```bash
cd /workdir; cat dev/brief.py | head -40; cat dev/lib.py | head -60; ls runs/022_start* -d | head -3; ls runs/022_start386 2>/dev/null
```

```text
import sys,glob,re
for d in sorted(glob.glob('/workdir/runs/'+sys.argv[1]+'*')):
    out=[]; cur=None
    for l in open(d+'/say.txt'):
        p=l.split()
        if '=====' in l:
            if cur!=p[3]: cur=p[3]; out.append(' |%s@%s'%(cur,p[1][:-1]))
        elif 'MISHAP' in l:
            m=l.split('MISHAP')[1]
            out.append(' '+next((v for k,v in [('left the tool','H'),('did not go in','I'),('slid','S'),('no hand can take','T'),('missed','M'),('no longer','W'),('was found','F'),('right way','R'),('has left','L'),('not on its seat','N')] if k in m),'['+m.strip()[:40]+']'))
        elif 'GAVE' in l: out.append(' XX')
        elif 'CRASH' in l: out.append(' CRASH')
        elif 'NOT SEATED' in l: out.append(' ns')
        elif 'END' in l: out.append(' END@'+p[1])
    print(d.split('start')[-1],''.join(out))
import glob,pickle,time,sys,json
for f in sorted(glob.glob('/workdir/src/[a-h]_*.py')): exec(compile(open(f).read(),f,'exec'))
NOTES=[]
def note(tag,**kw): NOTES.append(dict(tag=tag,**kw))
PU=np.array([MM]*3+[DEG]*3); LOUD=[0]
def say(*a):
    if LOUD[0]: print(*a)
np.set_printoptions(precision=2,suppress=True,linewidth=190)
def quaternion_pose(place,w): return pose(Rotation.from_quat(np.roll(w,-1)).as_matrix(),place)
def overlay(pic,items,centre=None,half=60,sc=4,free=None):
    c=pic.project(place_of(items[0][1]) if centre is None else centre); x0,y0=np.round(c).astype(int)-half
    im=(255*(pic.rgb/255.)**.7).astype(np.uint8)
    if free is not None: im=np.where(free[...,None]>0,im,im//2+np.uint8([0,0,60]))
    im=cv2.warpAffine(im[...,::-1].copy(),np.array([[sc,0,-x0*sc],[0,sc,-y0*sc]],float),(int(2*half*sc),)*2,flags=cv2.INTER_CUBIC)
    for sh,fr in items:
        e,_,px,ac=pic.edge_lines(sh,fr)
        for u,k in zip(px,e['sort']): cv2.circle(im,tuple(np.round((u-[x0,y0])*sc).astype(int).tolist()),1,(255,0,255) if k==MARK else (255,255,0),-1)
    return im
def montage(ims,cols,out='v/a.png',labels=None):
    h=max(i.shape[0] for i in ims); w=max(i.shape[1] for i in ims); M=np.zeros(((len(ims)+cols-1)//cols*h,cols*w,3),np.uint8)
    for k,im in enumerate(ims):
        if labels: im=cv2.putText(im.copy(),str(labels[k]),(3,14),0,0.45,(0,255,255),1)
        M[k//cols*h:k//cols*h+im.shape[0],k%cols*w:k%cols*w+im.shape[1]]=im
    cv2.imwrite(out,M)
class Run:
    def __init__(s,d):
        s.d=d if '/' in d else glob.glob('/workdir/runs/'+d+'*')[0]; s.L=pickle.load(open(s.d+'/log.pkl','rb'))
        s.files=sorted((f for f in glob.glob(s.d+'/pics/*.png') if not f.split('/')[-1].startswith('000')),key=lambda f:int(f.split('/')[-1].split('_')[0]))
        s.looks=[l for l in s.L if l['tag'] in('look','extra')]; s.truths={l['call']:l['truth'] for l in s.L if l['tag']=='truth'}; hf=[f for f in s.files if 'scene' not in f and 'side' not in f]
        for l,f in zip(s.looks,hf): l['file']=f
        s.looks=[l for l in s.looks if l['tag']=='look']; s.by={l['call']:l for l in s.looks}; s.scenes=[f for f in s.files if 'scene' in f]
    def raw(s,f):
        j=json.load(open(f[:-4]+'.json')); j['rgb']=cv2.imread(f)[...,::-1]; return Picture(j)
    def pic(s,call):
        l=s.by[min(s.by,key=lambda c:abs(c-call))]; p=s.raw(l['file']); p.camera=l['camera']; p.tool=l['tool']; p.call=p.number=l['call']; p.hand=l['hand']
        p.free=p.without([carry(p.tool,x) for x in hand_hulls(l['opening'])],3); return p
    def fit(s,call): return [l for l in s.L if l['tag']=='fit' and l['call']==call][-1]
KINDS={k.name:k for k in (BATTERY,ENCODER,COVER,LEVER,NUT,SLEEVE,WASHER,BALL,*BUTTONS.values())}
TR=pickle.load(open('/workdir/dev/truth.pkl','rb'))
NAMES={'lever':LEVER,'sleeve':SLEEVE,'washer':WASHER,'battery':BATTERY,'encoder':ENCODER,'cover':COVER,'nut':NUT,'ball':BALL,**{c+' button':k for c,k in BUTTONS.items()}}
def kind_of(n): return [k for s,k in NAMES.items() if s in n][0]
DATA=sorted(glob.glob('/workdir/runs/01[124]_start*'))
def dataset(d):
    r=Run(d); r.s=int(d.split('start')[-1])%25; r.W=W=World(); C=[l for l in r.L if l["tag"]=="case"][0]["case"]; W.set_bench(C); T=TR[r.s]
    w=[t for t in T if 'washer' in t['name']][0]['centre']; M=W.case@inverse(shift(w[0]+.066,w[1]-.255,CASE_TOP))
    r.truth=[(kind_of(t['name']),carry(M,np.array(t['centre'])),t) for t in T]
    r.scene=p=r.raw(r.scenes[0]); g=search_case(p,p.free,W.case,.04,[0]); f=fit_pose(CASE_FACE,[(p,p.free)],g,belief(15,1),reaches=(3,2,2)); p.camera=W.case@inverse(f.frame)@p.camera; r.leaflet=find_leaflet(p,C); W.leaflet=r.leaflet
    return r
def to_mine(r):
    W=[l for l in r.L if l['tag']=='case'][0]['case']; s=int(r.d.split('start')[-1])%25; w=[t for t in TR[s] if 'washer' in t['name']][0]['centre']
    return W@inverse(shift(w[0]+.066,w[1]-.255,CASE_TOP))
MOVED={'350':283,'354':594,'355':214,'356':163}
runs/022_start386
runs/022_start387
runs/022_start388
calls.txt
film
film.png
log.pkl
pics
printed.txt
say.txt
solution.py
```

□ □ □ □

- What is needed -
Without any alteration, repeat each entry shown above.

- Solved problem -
```bash
cd /workdir; cat dev/brief.py | head -40; cat dev/lib.py | head -60; ls runs/022_start* -d | head -3; ls runs/022_start386 2>/dev/null
```

```text
import sys,glob,re
for d in sorted(glob.glob('/workdir/runs/'+sys.argv[1]+'*')):
    out=[]; cur=None
    for l in open(d+'/say.txt'):
        p=l.split()
        if '=====' in l:
            if cur!=p[3]: cur=p[3]; out.append(' |%s@%s'%(cur,p[1][:-1]))
        elif 'MISHAP' in l:
            m=l.split('MISHAP')[1]
            out.append(' '+next((v for k,v in [('left the tool','H'),('did not go in','I'),('slid','S'),('no hand can take','T'),('missed','M'),('no longer','W'),('was found','F'),('right way','R'),('has left','L'),('not on its seat','N')] if k in m),'['+m.strip()[:40]+']'))
        elif 'GAVE' in l: out.append(' XX')
        elif 'CRASH' in l: out.append(' CRASH')
        elif 'NOT SEATED' in l: out.append(' ns')
        elif 'END' in l: out.append(' END@'+p[1])
    print(d.split('start')[-1],''.join(out))
import glob,pickle,time,sys,json
for f in sorted(glob.glob('/workdir/src/[a-h]_*.py')): exec(compile(open(f).read(),f,'exec'))
NOTES=[]
def note(tag,**kw): NOTES.append(dict(tag=tag,**kw))
PU=np.array([MM]*3+[DEG]*3); LOUD=[0]
def say(*a):
    if LOUD[0]: print(*a)
np.set_printoptions(precision=2,suppress=True,linewidth=190)
def quaternion_pose(place,w): return pose(Rotation.from_quat(np.roll(w,-1)).as_matrix(),place)
def overlay(pic,items,centre=None,half=60,sc=4,free=None):
    c=pic.project(place_of(items[0][1]) if centre is None else centre); x0,y0=np.round(c).astype(int)-half
    im=(255*(pic.rgb/255.)**.7).astype(np.uint8)
    if free is not None: im=np.where(free[...,None]>0,im,im//2+np.uint8([0,0,60]))
    im=cv2.warpAffine(im[...,::-1].copy(),np.array([[sc,0,-x0*sc],[0,sc,-y0*sc]],float),(int(2*half*sc),)*2,flags=cv2.INTER_CUBIC)
    for sh,fr in items:
        e,_,px,ac=pic.edge_lines(sh,fr)
        for u,k in zip(px,e['sort']): cv2.circle(im,tuple(np.round((u-[x0,y0])*sc).astype(int).tolist()),1,(255,0,255) if k==MARK else (255,255,0),-1)
    return im
def montage(ims,cols,out='v/a.png',labels=None):
    h=max(i.shape[0] for i in ims); w=max(i.shape[1] for i in ims); M=np.zeros(((len(ims)+cols-1)//cols*h,cols*w,3),np.uint8)
    for k,im in enumerate(ims):
        if labels: im=cv2.putText(im.copy(),str(labels[k]),(3,14),0,0.45,(0,255,255),1)
        M[k//cols*h:k//cols*h+im.shape[0],k%cols*w:k%cols*w+im.shape[1]]=im
    cv2.imwrite(out,M)
class Run:
    def __init__(s,d):
        s.d=d if '/' in d else glob.glob('/workdir/runs/'+d+'*')[0]; s.L=pickle.load(open(s.d+'/log.pkl','rb'))
        s.files=sorted((f for f in glob.glob(s.d+'/pics/*.png') if not f.split('/')[-1].startswith('000')),key=lambda f:int(f.split('/')[-1].split('_')[0]))
        s.looks=[l for l in s.L if l['tag'] in('look','extra')]; s.truths={l['call']:l['truth'] for l in s.L if l['tag']=='truth'}; hf=[f for f in s.files if 'scene' not in f and 'side' not in f]
        for l,f in zip(s.looks,hf): l['file']=f
        s.looks=[l for l in s.looks if l['tag']=='look']; s.by={l['call']:l for l in s.looks}; s.scenes=[f for f in s.files if 'scene' in f]
    def raw(s,f):
        j=json.load(open(f[:-4]+'.json')); j['rgb']=cv2.imread(f)[...,::-1]; return Picture(j)
    def pic(s,call):
        l=s.by[min(s.by,key=lambda c:abs(c-call))]; p=s.raw(l['file']); p.camera=l['camera']; p.tool=l['tool']; p.call=p.number=l['call']; p.hand=l['hand']
        p.free=p.without([carry(p.tool,x) for x in hand_hulls(l['opening'])],3); return p
    def fit(s,call): return [l for l in s.L if l['tag']=='fit' and l['call']==call][-1]
KINDS={k.name:k for k in (BATTERY,ENCODER,COVER,LEVER,NUT,SLEEVE,WASHER,BALL,*BUTTONS.values())}
TR=pickle.load(open('/workdir/dev/truth.pkl','rb'))
NAMES={'lever':LEVER,'sleeve':SLEEVE,'washer':WASHER,'battery':BATTERY,'encoder':ENCODER,'cover':COVER,'nut':NUT,'ball':BALL,**{c+' button':k for c,k in BUTTONS.items()}}
def kind_of(n): return [k for s,k in NAMES.items() if s in n][0]
DATA=sorted(glob.glob('/workdir/runs/01[124]_start*'))
def dataset(d):
    r=Run(d); r.s=int(d.split('start')[-1])%25; r.W=W=World(); C=[l for l in r.L if l["tag"]=="case"][0]["case"]; W.set_bench(C); T=TR[r.s]
    w=[t for t in T if 'washer' in t['name']][0]['centre']; M=W.case@inverse(shift(w[0]+.066,w[1]-.255,CASE_TOP))
    r.truth=[(kind_of(t['name']),carry(M,np.array(t['centre'])),t) for t in T]
    r.scene=p=r.raw(r.scenes[0]); g=search_case(p,p.free,W.case,.04,[0]); f=fit_pose(CASE_FACE,[(p,p.free)],g,belief(15,1),reaches=(3,2,2)); p.camera=W.case@inverse(f.frame)@p.camera; r.leaflet=find_leaflet(p,C); W.leaflet=r.leaflet
    return r
def to_mine(r):
    W=[l for l in r.L if l['tag']=='case'][0]['case']; s=int(r.d.split('start')[-1])%25; w=[t for t in TR[s] if 'washer' in t['name']][0]['centre']
    return W@inverse(shift(w[0]+.066,w[1]-.255,CASE_TOP))
MOVED={'350':283,'354':594,'355':214,'356':163}
runs/022_start386
runs/022_start387
runs/022_start388
calls.txt
film
film.png
log.pkl
pics
printed.txt
say.txt
solution.py
```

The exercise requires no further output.